Logically, to naturalize indigenous spirituality after the death of millions, it naturalizes not only death, but also rape: “Without denying maternal ancestry, but also seeking its similarity with it, and without denying Portuguese paternal origin, but reaping from her the other part of his identity, he was the predominant type in the first generation of children of the earth. There, the mestizo is born, mixed in blood, in psychology, in his cosmogony, the complete mestizo, in the soul, in the culture, in the worldview” (REBELO, 2021, p. 192-193). And, of course, as the first generation derives from Portuguese paternity and indigenous maternity, the indigenous paternity and maternity that occurred before the arrival of the Portuguese does not constitute Brazilianness.
In the same way, the indigenous people around the Portuguese, or fighting against the Portuguese, would not be Brazilians; they would become if they participated, voluntarily or not, in the “miscegenation”, the “incorporation”. Therefore, just like conservative movements, Aldo Rebelo and the Quinto Movimento deny the historical existence and connection of indigenous peoples with Brazilianness before 1500, before the arrival of the colonizer, or rather, the European (Portuguese) father. The Fifth Movement is nothing more than a recycled supremacist theory, whose origin dates back to the Green-Yellow Manifesto, Integralism and nineteenth-century movements.
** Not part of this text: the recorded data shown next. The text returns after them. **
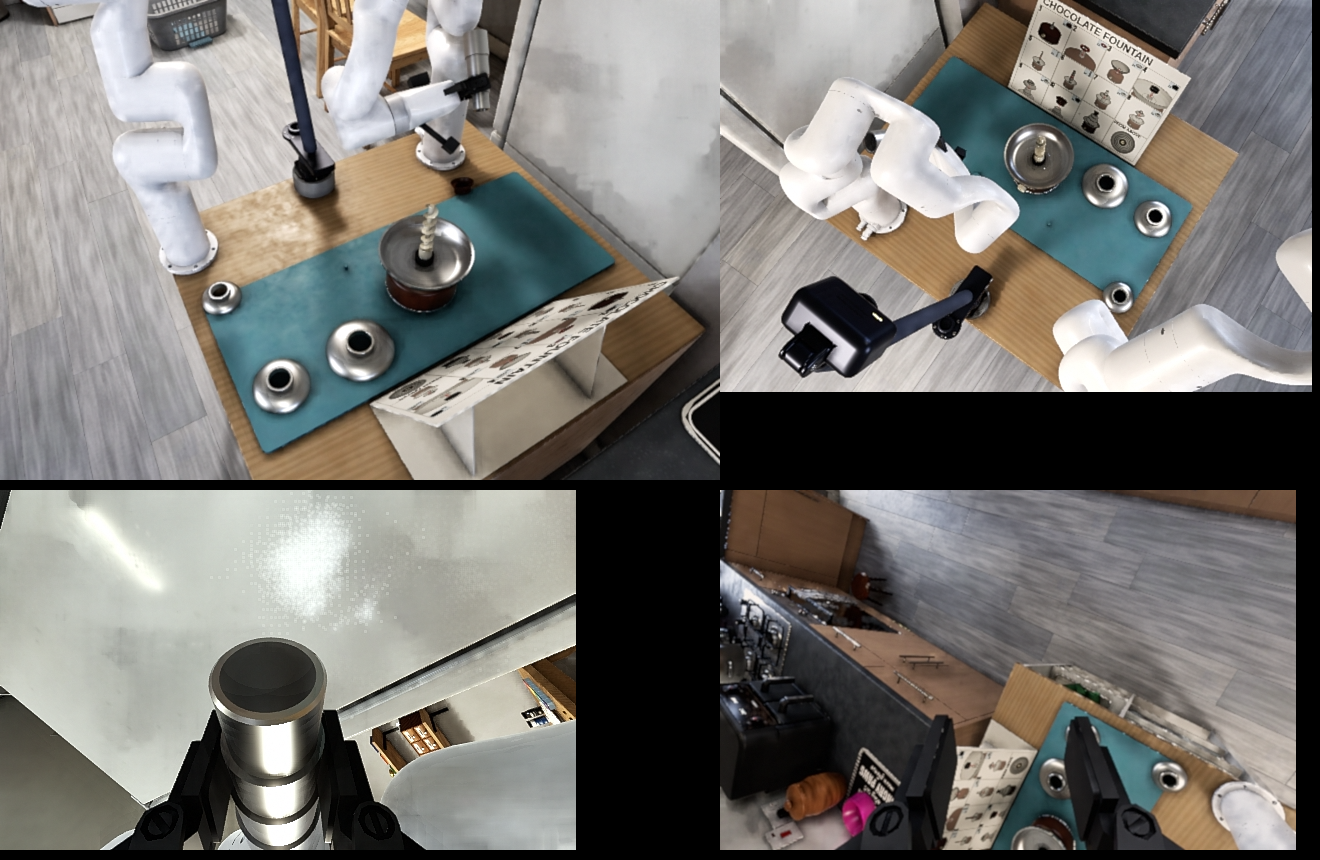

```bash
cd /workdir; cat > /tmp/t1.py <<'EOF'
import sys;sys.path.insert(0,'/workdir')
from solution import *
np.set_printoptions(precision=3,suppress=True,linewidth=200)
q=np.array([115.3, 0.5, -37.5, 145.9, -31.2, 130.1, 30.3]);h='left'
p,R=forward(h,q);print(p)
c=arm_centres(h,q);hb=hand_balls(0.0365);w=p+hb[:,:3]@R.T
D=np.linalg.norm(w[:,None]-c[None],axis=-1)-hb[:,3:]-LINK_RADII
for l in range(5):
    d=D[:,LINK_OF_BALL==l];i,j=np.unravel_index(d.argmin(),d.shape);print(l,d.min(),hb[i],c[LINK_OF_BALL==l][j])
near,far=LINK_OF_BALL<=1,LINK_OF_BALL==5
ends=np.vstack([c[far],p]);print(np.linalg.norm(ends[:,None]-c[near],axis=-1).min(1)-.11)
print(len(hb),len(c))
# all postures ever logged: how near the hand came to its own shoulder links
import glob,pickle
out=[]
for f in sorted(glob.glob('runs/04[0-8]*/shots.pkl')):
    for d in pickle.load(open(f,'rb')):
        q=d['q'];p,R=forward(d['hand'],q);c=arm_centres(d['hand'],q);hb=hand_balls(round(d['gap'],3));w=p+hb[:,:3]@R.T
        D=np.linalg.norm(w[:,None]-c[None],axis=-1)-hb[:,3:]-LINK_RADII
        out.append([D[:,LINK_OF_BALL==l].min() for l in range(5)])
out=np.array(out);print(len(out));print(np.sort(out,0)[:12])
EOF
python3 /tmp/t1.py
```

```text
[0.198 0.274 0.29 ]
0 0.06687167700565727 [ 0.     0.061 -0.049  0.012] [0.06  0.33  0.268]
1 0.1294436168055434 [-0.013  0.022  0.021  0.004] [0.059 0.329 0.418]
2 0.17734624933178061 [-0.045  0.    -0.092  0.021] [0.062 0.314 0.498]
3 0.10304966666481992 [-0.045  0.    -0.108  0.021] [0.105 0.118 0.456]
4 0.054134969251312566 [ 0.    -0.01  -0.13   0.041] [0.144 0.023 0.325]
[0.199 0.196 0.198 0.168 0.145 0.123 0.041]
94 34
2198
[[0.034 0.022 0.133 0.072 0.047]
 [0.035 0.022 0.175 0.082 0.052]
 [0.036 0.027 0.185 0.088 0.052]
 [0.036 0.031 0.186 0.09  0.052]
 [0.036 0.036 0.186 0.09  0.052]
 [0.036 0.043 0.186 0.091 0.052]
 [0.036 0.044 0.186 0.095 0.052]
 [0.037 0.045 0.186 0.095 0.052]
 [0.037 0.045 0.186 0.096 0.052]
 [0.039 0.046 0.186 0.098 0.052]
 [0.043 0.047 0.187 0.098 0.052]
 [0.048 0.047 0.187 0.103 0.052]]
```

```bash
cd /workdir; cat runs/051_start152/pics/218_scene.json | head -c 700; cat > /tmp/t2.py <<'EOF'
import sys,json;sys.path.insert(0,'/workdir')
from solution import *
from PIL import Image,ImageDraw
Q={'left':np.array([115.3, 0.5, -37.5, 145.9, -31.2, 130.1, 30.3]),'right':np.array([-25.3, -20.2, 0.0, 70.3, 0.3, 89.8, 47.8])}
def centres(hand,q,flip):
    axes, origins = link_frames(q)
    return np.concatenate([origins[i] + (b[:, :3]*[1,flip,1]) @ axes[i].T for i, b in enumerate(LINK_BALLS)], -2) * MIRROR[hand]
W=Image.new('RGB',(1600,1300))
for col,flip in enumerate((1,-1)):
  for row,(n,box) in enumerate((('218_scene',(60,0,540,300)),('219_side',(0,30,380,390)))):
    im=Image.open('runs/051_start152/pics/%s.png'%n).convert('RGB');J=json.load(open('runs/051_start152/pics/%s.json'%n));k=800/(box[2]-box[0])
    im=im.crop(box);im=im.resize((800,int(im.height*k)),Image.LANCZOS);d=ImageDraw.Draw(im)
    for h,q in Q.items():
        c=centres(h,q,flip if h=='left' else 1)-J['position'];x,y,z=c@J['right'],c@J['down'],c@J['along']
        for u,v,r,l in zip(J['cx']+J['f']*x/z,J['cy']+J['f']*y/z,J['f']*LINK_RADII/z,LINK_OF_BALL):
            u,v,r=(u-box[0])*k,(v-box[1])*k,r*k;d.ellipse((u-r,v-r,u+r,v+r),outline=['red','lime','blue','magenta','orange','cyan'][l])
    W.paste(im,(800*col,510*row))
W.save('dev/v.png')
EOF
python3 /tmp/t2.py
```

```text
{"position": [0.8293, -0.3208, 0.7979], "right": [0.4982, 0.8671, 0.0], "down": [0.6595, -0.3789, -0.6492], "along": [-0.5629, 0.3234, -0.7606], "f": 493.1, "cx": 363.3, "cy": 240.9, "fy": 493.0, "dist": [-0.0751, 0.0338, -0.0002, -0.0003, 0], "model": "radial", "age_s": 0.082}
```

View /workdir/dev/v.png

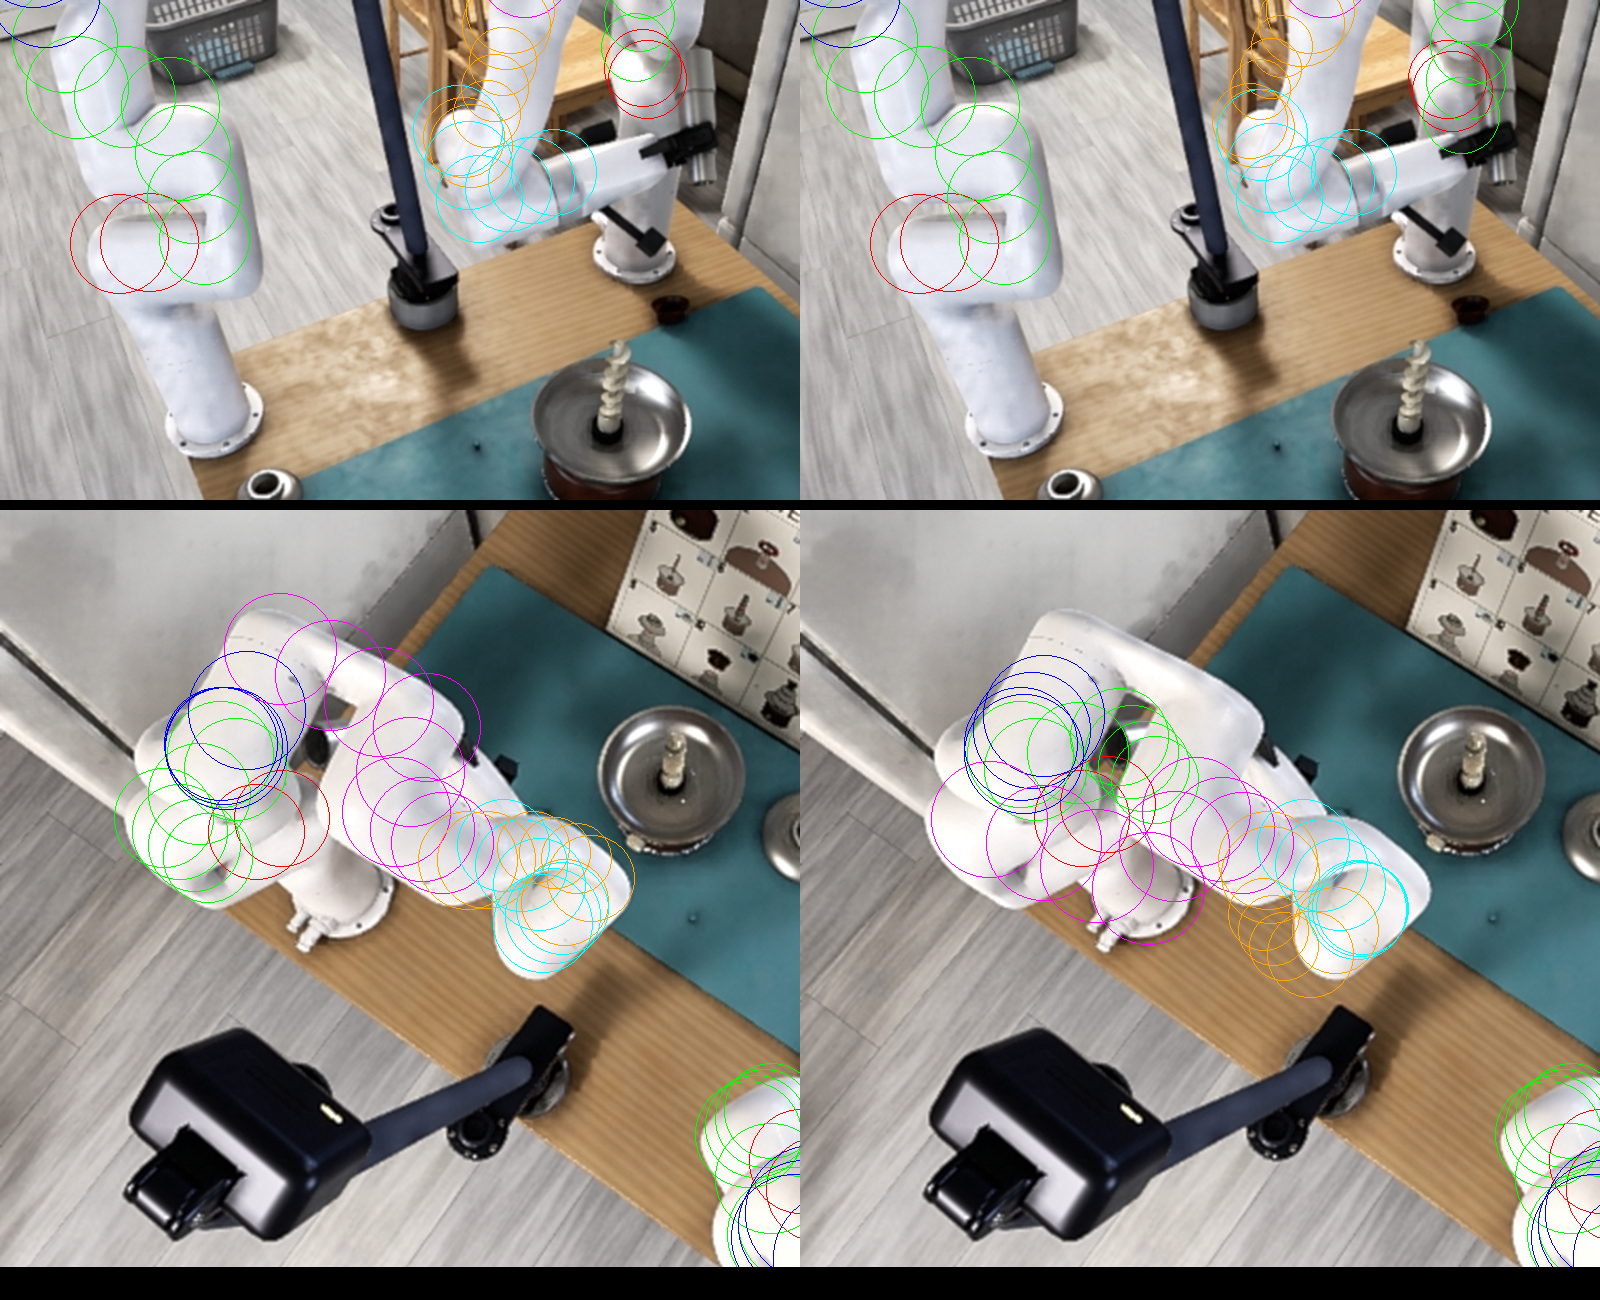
The history of Brazil is American because the mother is indigenous; and is European (civilized) because her father is Portuguese. Indigenous sociability and history are secondary, not to say irrelevant, because they are anti-national or what the Verde-Amarelistas called tapuias (non-colonized “wild” indigenous peoples). This is exactly the great deduction of agribusiness and neo-Pentecostalism, which, unlike paramilitary groups, which understand the indigenous from the perspective of physical elimination, would transform indigenous people into Brazilians through evangelization - Damares Alves is the best example of this relationship, especially about their adoptions of indigenous children.[ix]
This naturalization was carried out by the Verde-Amarelist narrative. For Plínio Salgado and company, “there is no racial prejudice among us”; “we know no religious prejudices”. As Brazil is a “country without prejudice, we can destroy our libraries, without the slightest consequence on the functional metabolism of the Nation's vital organs” (MANIFESTO VERDE-AMARELO, 1983, p. 364). Consistent with the Verde-amarelista ideology, as well as the Bolsonarists, Aldo Rebelo proposes an educational crusade, because, “in the face of the offensive against miscegenation on the part of the market, the media and the academy, it is up to the State to defend it by disseminating it and valuing it in the educational system, in the Armed Forces and in public spaces not yet dominated by identity” (REBELO, 2021, p. 197-198). The encounter of the Portuguese white man first with the indigenous woman and then with the African woman would have been the birth of Brazil. Aldo Rebelo considers himself a true Brazilian when he goes back to his supposed genealogy of disappeared indigenous ancestors – hence the ladainha de Viçosa (AL), a kind of white identity passport. Any scientific knowledge contrary to this nineteenth-century narrative is diversionism.[X]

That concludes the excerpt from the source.